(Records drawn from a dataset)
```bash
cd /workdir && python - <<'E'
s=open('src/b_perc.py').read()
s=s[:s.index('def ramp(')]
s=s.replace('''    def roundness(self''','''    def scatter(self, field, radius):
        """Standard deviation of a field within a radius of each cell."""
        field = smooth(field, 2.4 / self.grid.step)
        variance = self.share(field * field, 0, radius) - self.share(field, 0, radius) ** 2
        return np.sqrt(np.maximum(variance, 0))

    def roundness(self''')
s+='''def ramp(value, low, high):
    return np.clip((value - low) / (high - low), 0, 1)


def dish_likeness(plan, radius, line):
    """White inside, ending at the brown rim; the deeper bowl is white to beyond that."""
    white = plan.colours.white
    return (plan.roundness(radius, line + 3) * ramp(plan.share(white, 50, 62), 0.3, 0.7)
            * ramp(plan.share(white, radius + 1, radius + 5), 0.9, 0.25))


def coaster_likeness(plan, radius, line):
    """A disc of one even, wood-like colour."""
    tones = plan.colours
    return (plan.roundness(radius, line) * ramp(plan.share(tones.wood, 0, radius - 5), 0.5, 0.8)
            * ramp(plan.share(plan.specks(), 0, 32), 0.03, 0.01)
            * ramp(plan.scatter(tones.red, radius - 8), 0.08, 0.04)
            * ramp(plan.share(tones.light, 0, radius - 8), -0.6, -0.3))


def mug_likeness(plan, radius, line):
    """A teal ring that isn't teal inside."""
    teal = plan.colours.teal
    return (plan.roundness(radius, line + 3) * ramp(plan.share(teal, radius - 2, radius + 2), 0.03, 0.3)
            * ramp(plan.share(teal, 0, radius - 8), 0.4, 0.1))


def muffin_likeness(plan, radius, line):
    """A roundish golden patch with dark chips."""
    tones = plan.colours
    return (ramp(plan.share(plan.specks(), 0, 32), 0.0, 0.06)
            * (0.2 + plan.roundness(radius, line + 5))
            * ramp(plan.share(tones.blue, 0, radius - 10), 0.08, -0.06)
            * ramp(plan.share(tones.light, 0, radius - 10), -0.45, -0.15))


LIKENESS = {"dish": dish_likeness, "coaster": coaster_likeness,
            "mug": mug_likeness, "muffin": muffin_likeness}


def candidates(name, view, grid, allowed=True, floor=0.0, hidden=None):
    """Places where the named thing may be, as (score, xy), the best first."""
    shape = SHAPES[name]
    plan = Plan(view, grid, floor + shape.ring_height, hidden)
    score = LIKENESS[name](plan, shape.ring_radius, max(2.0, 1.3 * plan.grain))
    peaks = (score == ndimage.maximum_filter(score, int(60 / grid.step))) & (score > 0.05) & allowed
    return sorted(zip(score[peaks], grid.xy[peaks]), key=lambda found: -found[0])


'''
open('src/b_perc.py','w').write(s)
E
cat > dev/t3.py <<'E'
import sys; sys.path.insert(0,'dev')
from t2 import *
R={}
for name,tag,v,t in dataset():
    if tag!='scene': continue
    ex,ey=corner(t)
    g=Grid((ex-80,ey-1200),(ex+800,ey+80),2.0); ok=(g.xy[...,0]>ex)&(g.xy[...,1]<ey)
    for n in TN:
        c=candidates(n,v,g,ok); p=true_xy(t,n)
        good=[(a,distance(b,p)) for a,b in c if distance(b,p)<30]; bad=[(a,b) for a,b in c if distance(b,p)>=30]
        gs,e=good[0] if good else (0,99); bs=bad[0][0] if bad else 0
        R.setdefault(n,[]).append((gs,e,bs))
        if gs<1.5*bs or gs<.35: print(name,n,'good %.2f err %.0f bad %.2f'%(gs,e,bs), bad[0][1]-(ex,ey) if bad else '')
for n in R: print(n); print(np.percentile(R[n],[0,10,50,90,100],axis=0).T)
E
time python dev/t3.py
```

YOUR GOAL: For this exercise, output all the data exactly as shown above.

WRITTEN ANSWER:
```bash
cd /workdir && python - <<'E'
s=open('src/b_perc.py').read()
s=s[:s.index('def ramp(')]
s=s.replace('''    def roundness(self''','''    def scatter(self, field, radius):
        """Standard deviation of a field within a radius of each cell."""
        field = smooth(field, 2.4 / self.grid.step)
        variance = self.share(field * field, 0, radius) - self.share(field, 0, radius) ** 2
        return np.sqrt(np.maximum(variance, 0))

    def roundness(self''')
s+='''def ramp(value, low, high):
    return np.clip((value - low) / (high - low), 0, 1)


def dish_likeness(plan, radius, line):
    """White inside, ending at the brown rim; the deeper bowl is white to beyond that."""
    white = plan.colours.white
    return (plan.roundness(radius, line + 3) * ramp(plan.share(white, 50, 62), 0.3, 0.7)
            * ramp(plan.share(white, radius + 1, radius + 5), 0.9, 0.25))


def coaster_likeness(plan, radius, line):
    """A disc of one even, wood-like colour."""
    tones = plan.colours
    return (plan.roundness(radius, line) * ramp(plan.share(tones.wood, 0, radius - 5), 0.5, 0.8)
            * ramp(plan.share(plan.specks(), 0, 32), 0.03, 0.01)
            * ramp(plan.scatter(tones.red, radius - 8), 0.08, 0.04)
            * ramp(plan.share(tones.light, 0, radius - 8), -0.6, -0.3))


def mug_likeness(plan, radius, line):
    """A teal ring that isn't teal inside."""
    teal = plan.colours.teal
    return (plan.roundness(radius, line + 3) * ramp(plan.share(teal, radius - 2, radius + 2), 0.03, 0.3)
            * ramp(plan.share(teal, 0, radius - 8), 0.4, 0.1))


def muffin_likeness(plan, radius, line):
    """A roundish golden patch with dark chips."""
    tones = plan.colours
    return (ramp(plan.share(plan.specks(), 0, 32), 0.0, 0.06)
            * (0.2 + plan.roundness(radius, line + 5))
            * ramp(plan.share(tones.blue, 0, radius - 10), 0.08, -0.06)
            * ramp(plan.share(tones.light, 0, radius - 10), -0.45, -0.15))


LIKENESS = {"dish": dish_likeness, "coaster": coaster_likeness,
            "mug": mug_likeness, "muffin": muffin_likeness}


def candidates(name, view, grid, allowed=True, floor=0.0, hidden=None):
    """Places where the named thing may be, as (score, xy), the best first."""
    shape = SHAPES[name]
    plan = Plan(view, grid, floor + shape.ring_height, hidden)
    score = LIKENESS[name](plan, shape.ring_radius, max(2.0, 1.3 * plan.grain))
    peaks = (score == ndimage.maximum_filter(score, int(60 / grid.step))) & (score > 0.05) & allowed
    return sorted(zip(score[peaks], grid.xy[peaks]), key=lambda found: -found[0])


'''
open('src/b_perc.py','w').write(s)
E
cat > dev/t3.py <<'E'
import sys; sys.path.insert(0,'dev')
from t2 import *
R={}
for name,tag,v,t in dataset():
    if tag!='scene': continue
    ex,ey=corner(t)
    g=Grid((ex-80,ey-1200),(ex+800,ey+80),2.0); ok=(g.xy[...,0]>ex)&(g.xy[...,1]<ey)
    for n in TN:
        c=candidates(n,v,g,ok); p=true_xy(t,n)
        good=[(a,distance(b,p)) for a,b in c if distance(b,p)<30]; bad=[(a,b) for a,b in c if distance(b,p)>=30]
        gs,e=good[0] if good else (0,99); bs=bad[0][0] if bad else 0
        R.setdefault(n,[]).append((gs,e,bs))
        if gs<1.5*bs or gs<.35: print(name,n,'good %.2f err %.0f bad %.2f'%(gs,e,bs), bad[0][1]-(ex,ey) if bad else '')
for n in R: print(n); print(np.percentile(R[n],[0,10,50,90,100],axis=0).T)
E
time python dev/t3.py
```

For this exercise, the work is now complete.